The easiest way to account for an amortized bond is to use the straight-line method of amortization. Under this method of accounting, the bond discount that is amortized each year is equal over the life of the bond. Companies may also issue amortized bonds and use the effective-interest method.
How do you amortize bond premium or discount?
First, calculate the bond premium by subtracting the face value of the bond from what you paid for it. Then, figure out how many months are left before the bond matures and divide the bond premium by the number of months remaining. That tells you how much to amortize on a monthly basis.
What are the two methods of amortization of bonds discount premium?

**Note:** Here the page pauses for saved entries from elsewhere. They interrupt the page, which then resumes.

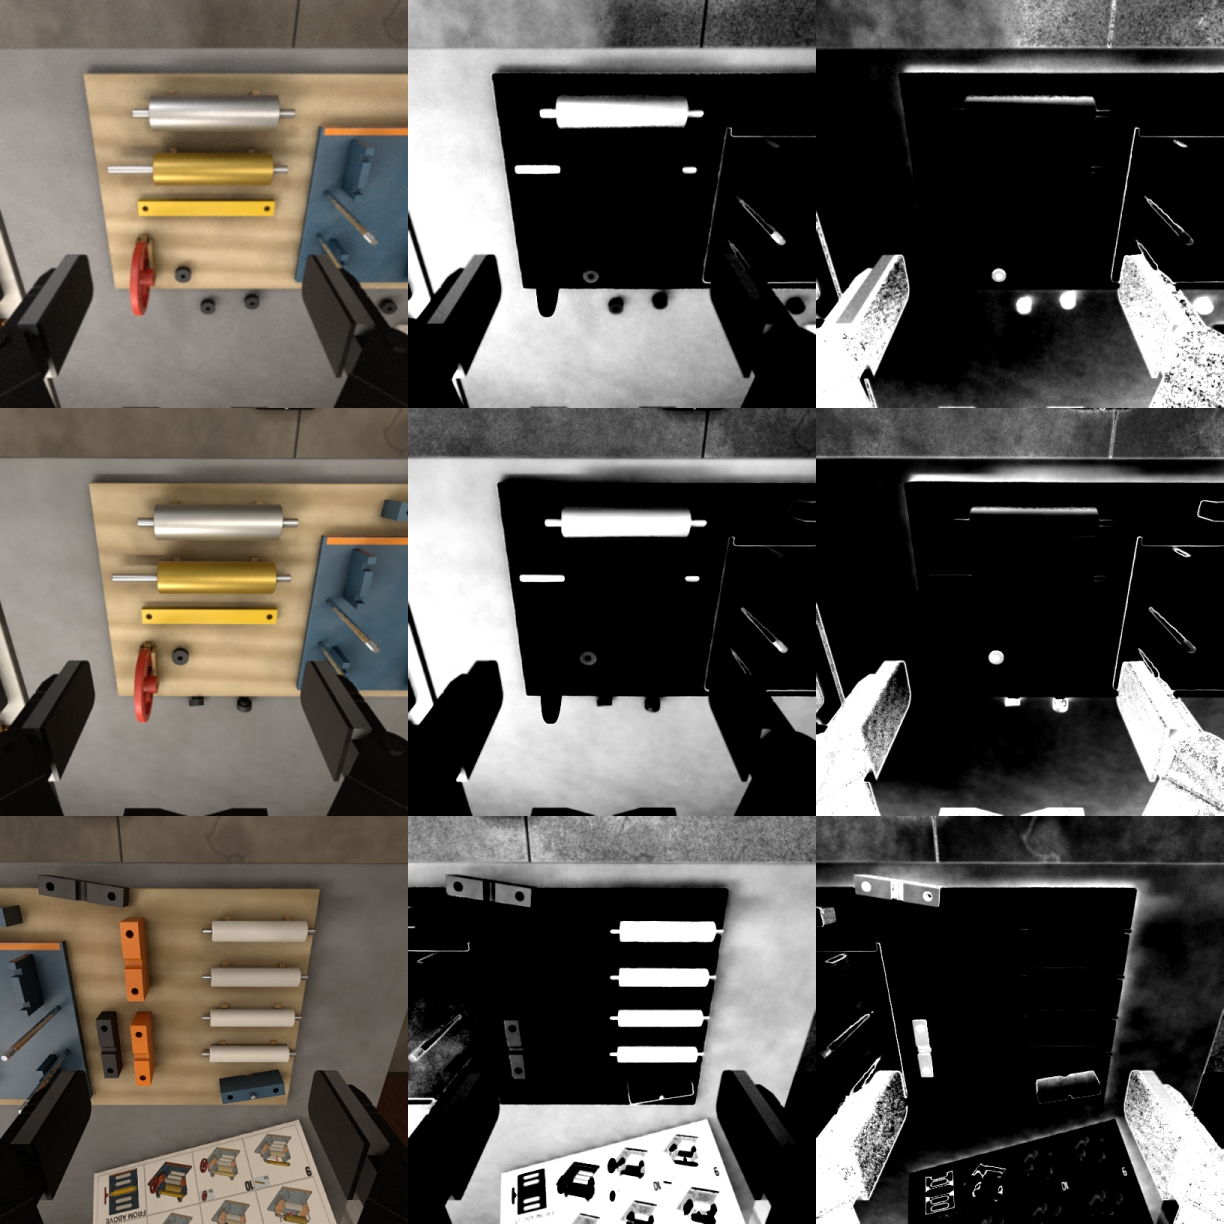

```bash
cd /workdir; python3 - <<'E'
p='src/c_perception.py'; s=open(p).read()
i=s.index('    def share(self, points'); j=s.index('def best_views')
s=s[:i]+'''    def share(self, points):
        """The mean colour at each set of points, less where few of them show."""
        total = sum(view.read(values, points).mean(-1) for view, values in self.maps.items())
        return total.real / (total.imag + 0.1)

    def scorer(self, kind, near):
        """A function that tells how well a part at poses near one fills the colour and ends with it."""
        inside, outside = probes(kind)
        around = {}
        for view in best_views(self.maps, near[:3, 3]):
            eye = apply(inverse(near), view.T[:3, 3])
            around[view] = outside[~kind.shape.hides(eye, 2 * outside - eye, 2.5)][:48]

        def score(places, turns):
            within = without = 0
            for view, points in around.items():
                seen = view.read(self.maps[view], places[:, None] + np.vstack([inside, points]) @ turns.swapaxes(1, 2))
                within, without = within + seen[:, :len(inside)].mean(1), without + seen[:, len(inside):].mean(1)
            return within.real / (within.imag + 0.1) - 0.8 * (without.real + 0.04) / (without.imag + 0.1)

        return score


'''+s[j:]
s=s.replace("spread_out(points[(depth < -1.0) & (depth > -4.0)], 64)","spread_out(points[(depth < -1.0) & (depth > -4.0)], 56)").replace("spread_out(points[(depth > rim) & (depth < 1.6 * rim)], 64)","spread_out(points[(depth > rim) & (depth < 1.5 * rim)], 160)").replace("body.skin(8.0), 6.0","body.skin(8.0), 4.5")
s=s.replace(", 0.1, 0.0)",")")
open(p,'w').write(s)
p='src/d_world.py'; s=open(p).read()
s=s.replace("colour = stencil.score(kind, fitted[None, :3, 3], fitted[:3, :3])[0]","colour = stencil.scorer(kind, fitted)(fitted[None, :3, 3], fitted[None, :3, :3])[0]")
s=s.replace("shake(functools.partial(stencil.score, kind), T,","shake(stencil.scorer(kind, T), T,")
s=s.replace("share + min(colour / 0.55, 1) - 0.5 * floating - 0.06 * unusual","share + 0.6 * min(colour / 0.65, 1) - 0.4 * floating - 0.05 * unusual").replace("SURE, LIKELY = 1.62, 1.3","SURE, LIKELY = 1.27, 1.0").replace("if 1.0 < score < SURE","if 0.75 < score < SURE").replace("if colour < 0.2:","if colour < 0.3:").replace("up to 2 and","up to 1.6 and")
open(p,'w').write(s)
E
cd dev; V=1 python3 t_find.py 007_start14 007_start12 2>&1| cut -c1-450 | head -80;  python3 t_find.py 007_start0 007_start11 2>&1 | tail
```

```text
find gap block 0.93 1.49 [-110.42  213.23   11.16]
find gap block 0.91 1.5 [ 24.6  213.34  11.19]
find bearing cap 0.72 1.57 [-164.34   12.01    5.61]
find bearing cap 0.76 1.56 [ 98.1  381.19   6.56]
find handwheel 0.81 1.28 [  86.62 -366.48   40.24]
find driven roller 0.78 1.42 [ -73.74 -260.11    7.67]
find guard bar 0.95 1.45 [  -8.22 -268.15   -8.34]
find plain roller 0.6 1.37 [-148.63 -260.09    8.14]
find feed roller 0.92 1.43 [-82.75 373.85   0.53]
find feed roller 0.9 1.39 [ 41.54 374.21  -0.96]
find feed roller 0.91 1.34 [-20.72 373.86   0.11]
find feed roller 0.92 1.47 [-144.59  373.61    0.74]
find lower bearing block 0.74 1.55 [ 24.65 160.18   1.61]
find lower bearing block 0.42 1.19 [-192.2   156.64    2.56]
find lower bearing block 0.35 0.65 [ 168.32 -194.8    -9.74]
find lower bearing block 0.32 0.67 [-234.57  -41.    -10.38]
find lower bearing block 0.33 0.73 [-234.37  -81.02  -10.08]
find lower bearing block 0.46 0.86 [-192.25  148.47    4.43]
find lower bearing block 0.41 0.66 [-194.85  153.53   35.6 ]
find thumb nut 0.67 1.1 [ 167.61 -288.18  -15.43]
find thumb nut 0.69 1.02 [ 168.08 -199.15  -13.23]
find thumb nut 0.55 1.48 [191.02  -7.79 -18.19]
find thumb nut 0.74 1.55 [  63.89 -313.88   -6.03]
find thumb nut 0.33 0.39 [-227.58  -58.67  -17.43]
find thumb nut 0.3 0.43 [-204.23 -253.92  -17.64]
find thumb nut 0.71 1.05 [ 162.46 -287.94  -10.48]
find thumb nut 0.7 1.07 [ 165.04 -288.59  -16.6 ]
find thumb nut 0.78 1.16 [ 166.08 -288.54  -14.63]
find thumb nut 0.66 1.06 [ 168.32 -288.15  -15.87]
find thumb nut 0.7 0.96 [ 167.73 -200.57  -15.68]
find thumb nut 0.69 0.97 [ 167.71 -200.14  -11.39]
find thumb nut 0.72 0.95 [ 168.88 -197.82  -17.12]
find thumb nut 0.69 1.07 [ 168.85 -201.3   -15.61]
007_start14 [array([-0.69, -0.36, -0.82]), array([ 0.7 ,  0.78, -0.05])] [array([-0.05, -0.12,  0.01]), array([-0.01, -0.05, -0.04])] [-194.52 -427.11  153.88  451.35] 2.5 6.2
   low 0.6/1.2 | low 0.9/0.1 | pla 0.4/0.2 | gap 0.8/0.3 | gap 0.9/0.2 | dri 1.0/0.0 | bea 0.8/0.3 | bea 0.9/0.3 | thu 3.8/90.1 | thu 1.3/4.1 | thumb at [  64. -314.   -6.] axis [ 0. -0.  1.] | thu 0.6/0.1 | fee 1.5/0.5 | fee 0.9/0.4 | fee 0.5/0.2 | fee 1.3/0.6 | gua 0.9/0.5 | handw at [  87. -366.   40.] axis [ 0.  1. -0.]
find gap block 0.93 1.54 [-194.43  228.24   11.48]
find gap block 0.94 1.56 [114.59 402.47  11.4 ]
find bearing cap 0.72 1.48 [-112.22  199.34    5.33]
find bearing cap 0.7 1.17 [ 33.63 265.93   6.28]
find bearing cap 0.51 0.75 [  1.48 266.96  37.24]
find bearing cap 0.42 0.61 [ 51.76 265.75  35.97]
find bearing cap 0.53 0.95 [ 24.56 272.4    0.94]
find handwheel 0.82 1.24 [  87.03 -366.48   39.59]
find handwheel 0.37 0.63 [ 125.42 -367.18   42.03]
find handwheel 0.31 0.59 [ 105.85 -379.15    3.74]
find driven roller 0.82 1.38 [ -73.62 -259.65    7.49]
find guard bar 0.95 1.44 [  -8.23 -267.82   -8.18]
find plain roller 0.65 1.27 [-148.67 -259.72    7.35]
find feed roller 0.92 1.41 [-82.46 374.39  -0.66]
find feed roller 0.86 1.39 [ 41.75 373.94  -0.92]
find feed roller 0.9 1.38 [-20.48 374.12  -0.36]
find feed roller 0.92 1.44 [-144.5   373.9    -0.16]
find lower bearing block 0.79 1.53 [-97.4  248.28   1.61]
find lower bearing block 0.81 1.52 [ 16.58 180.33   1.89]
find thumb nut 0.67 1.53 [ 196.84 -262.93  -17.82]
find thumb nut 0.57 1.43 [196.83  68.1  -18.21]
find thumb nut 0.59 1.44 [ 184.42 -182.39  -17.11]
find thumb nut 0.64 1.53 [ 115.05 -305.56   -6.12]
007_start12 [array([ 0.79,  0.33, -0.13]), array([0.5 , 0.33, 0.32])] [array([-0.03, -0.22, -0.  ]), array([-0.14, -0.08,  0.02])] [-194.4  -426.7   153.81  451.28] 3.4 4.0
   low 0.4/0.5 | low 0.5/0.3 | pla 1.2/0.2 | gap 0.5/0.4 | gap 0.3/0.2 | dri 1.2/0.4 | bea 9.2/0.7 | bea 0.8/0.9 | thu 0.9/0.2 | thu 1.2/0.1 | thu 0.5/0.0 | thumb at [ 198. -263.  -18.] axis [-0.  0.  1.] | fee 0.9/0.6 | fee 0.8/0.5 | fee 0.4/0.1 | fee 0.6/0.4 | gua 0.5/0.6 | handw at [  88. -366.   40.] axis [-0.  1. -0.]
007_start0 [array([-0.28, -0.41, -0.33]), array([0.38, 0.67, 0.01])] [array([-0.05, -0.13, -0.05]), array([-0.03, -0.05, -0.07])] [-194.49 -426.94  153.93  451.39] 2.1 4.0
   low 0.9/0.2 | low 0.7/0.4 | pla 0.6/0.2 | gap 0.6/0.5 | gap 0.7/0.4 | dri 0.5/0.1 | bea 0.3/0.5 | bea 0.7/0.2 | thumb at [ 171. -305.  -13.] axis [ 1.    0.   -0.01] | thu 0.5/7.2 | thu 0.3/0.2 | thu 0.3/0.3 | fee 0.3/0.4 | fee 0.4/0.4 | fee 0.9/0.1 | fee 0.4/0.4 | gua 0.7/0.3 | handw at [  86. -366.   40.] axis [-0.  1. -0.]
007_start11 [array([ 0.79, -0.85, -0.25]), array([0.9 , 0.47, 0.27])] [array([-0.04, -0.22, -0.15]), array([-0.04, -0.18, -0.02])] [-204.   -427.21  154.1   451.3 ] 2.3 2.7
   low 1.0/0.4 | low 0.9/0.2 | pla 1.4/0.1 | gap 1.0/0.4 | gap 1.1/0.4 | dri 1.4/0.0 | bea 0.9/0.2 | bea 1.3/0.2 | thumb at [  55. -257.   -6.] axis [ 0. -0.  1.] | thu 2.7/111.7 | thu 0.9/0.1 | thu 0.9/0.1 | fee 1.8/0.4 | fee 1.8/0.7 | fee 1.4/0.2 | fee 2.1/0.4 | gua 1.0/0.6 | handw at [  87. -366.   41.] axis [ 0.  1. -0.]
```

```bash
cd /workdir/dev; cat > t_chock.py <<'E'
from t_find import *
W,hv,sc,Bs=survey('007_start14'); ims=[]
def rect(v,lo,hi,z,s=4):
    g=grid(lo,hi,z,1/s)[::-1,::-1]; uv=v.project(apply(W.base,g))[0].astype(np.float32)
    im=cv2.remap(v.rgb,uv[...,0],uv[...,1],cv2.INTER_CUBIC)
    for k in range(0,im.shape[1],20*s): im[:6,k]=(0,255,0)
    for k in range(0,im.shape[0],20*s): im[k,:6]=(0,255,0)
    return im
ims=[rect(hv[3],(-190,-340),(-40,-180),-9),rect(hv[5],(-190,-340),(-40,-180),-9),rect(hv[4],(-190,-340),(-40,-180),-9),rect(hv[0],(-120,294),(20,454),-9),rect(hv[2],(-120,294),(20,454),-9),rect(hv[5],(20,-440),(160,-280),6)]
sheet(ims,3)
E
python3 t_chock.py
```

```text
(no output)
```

If the company uses the amortized cost approach to measure a long-term debt, it can use two methods to amortize the discount and the premium: the effective interest rate method, or. the straight-line method (allowed only under U.S. GAAP).
Why do you amortize bond discount?
A bond discount occurs when an issuer sells a bond and receives proceeds from investors for less than the face value of the bond. By amortizing a bond discount, the amount of amortization for each period can be used to determine periodic interest expense, as well as the changing bond carrying value over time.
What does it mean to amortize a bond premium?
A tax term, the amortizable bond premium refers to the excess price (the premium) paid for a bond, over and above its face value. The premium paid for a bond represents part of the cost basis of the bond, and so can be tax-deductible, at a rate spread out (amortized) over the bond’s lifespan.
How do you Journalize discounts on bonds payable?
The journal entry to record this transaction is to debit cash for $87,590 and debit discount on bonds payable for $12,410. The credit is to bonds payable for $100,000 ($87,590 + $12,410).
What is amortization of bond discount?
Amortization is a process carried out to reduce the cost base of a bond for each period to reflect the economic reality of the bonds approaching maturity. The amortization is done at par. It is easy to prepare, and it is essential in calculating tax returns.
How do you prepare a bond amortization schedule?
Multiply the face value of the bond by its stated interest rate to arrive at the interest payment to be made on the bond in the period. Multiply the current balance of the bond by the effective interest rate to arrive at the interest expense to record for the period.
Is bond discount an asset?
The issuing company can choose to expense the entire amount of the discount or can handle the discount as an asset to be amortized. Any amount that has yet to be expensed is referred to as the unamortized bond discount. … So the bond will be priced at a discount to its par value.
How do you do straight line amortization?
The straight line amortization formula is computed by dividing the total interest amount by the number of periods in the debt’s life. This amount will be recorded as an expense each year on the income statement.
What happens to bond book value as a discount is amortized?
The carrying value of a bond refers to the net amount between the bond’s face value plus any un-amortized premiums or minus any amortized discounts. … Premiums and discounts are amortized over the life of the bond, therefore book value equals par value at maturity.
How do you find the effective interest rate of a bond?
First, verify how many times the bond compounds within a year, and divide this into the stated bond interest rate, giving the rate per period. Next, add one to the rate per period and then raise it by an exponent equal to the number of periods per year. Finally, subtract one. Your result is the effective annual rate.
What is the purpose of amortization?
Amortization is an accounting technique used to periodically lower the book value of a loan or intangible asset over a set period of time. In relation to a loan, amortization focuses on spreading out loan payments over time.
What is a bond payable and why is interest expense amortized over the life of the bond?
When a bond is sold at a discount, the amount of the bond discount must be amortized to interest expense over the life of the bond. … This means that as a bond’s book value increases, the amount of interest expense will increase.